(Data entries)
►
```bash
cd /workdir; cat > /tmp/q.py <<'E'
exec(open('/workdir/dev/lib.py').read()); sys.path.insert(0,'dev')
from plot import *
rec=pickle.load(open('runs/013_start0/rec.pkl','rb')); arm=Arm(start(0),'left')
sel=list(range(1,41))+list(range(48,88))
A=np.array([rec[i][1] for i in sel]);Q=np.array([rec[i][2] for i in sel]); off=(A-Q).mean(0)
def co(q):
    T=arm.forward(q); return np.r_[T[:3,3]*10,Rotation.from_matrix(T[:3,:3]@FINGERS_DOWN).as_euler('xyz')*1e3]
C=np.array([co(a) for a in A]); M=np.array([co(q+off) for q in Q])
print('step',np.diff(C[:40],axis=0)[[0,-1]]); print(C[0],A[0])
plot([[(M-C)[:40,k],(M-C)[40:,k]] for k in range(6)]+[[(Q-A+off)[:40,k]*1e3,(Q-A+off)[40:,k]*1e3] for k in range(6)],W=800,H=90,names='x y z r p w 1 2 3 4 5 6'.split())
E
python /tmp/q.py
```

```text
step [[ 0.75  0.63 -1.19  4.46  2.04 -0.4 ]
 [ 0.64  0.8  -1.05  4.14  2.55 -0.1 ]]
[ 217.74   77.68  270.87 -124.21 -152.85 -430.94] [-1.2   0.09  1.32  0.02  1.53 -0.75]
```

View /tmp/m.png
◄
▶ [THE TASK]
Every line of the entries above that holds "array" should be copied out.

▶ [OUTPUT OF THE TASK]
A=np.array([rec[i][1] for i in sel]);Q=np.array([rec[i][2] for i in sel]); off=(A-Q).mean(0)
C=np.array([co(a) for a in A]); M=np.array([co(q+off) for q in Q])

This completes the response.